The Battle of Praga or the Second Battle of Warsaw of 1794 was a Russian assault on Praga, the easternmost suburb of Warsaw, during the Kościuszko Uprising in 1794. It was followed by a massacre (known as the Massacre of Praga[a]) of the civilian population of Praga.

Eve of the battle[edit]

After the Battle of Maciejowice General Tadeusz Kościuszko was captured by the Russians.[9]: 210  The internal struggle for power in Warsaw and the demoralisation of the city's population prevented General Józef Zajączek from finishing the fortifications surrounding the city both from the east and from the west. At the same time, the Russians were making their way towards the city.

Opposing forces[edit]

The Russian forces consisted of two battle-hardened corps under Generals Aleksandr Suvorov and Ivan Fersen. Suvorov took part in the recent Russo-Turkish war, then in the heavy fighting in Polesie and finally in the Battle of Maciejowice. Fersen fought for several months in Poland but was also joined by fresh reinforcements sent from Russia. Each of them had approximately 11,000 men.

The Polish-Lithuanian forces consisted of a variety of troops. Apart from the rallied remnants of the Kościuszko's army defeated in the Battle of Maciejowice, it also included a large number of untrained militia from Warsaw, Praga and Vilnius, a 500-man Jewish regiment of Berek Joselewicz as well as a number of scythemen and civilians.[10] The forces were organised in three separate lines, each covering a different part of Praga. The central area was commanded directly by General Józef Zajączek, the northern area was commanded by Jakub Jasiński and the southern by Władysław Jabłonowski. Altogether, Warsaw was defended by had 30,000 men[1][3][2] and 104 cannons.[3][4] Suvorov came to the walls of Praga with 16,000 troops[2][5][1] and 86 cannons.[3][4]

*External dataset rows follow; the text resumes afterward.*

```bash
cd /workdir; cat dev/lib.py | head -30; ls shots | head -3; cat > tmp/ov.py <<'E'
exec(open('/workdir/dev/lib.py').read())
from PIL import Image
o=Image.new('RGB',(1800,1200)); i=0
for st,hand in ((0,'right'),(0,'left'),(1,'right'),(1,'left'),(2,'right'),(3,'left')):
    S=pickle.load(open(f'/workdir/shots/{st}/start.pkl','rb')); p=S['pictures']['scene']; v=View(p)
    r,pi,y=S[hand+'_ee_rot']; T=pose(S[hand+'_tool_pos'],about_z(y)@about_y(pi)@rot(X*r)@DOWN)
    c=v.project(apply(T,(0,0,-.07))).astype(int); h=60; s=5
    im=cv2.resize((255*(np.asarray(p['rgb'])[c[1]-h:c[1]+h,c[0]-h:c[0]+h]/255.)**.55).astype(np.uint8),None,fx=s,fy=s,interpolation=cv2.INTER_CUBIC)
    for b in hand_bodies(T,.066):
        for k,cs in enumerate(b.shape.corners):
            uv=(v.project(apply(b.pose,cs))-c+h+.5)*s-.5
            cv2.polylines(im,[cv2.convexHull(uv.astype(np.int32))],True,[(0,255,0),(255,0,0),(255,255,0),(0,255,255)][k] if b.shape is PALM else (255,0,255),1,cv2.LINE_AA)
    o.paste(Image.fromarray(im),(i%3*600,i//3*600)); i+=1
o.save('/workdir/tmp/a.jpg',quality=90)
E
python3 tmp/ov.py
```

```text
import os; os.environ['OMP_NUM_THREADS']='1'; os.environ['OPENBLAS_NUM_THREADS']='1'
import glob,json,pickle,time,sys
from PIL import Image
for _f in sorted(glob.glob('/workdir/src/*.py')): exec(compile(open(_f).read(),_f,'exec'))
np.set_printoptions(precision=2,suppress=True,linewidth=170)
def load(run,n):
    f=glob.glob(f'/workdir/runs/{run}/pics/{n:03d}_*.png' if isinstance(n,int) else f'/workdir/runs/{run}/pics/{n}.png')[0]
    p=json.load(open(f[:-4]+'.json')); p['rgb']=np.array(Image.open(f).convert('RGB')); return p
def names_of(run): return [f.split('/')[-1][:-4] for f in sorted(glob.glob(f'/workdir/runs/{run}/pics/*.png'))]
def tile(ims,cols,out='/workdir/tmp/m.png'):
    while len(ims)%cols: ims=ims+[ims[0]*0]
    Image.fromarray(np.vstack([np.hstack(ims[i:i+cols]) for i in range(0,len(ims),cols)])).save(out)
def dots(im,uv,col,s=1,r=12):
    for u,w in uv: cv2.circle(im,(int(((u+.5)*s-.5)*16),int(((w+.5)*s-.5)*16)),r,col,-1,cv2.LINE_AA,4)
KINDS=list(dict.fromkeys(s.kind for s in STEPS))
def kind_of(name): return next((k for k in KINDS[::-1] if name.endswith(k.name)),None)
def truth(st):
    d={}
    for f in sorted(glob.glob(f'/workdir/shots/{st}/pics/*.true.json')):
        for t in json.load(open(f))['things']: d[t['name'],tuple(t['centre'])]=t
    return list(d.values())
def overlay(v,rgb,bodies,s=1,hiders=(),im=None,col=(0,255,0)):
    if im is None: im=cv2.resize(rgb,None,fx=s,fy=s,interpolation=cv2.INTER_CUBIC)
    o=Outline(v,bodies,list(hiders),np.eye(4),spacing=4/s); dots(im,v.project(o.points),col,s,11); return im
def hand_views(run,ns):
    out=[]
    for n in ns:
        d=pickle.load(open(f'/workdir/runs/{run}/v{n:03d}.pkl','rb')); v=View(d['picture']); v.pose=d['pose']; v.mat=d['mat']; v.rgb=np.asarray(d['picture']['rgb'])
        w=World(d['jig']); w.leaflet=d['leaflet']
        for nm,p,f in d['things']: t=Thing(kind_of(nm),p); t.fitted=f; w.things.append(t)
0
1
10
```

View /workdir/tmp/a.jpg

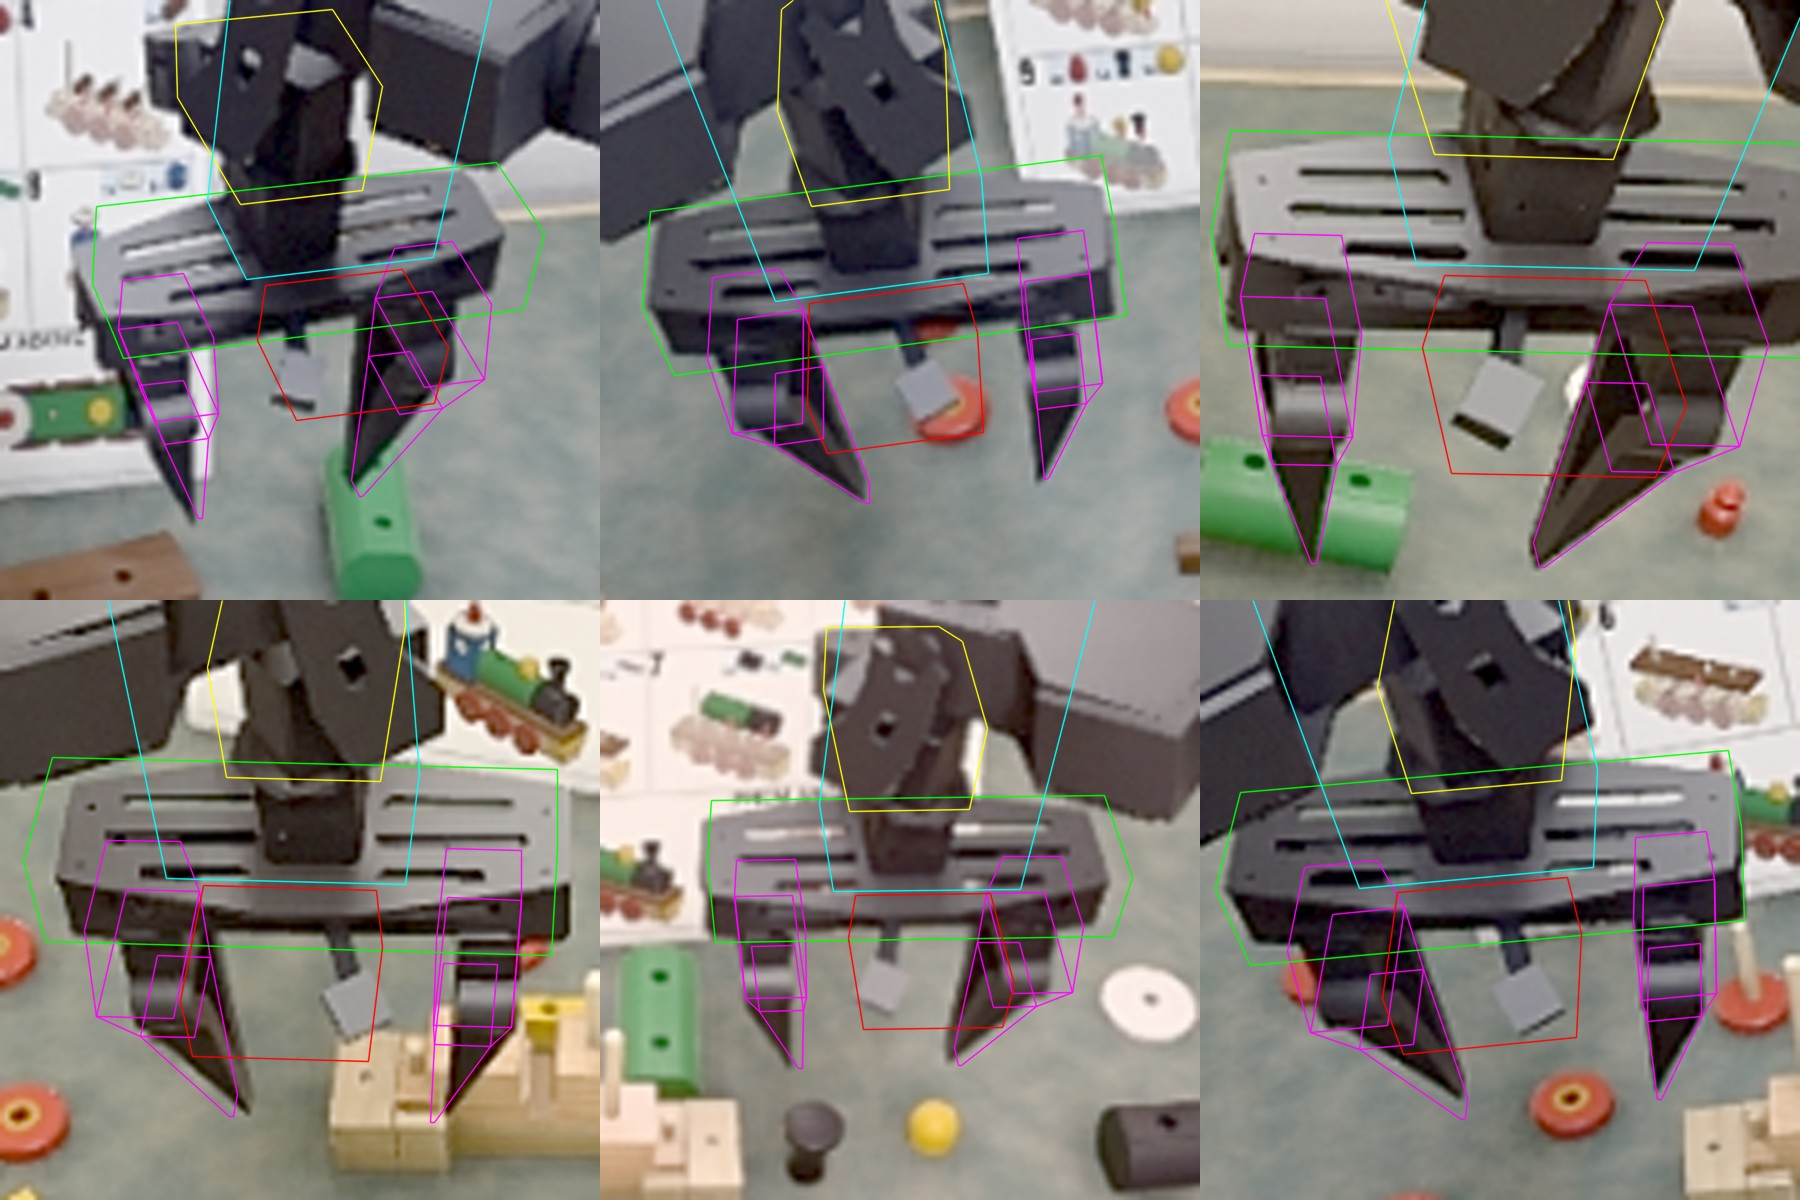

The Russian forces reached the outskirts of Warsaw on 3 November 1794. Immediately upon arrival, they started an artillery barrage of the Polish-Lithuanian defences. This made Józef Zajączek think that the opposing forces were preparing for a long siege. However, Suvorov's plan assumed a fast and concentrated assault on the defences rather than a bloody and lengthy siege.

At 3 o'clock in the morning of November 4, the Russian troops silently reached the positions just outside the outer rim of the field fortifications and two hours later started an all-out assault. The defenders were completely surprised and soon the defence lines were broken into several isolated pockets of resistance, bombarded by the Russians with canister shots with a devastating effect. General Zajączek was slightly wounded and retreated from his post, leaving the remainder of his forces without command. This made the Poles and Lithuanians retreat towards the centre of Praga and then towards Vistula.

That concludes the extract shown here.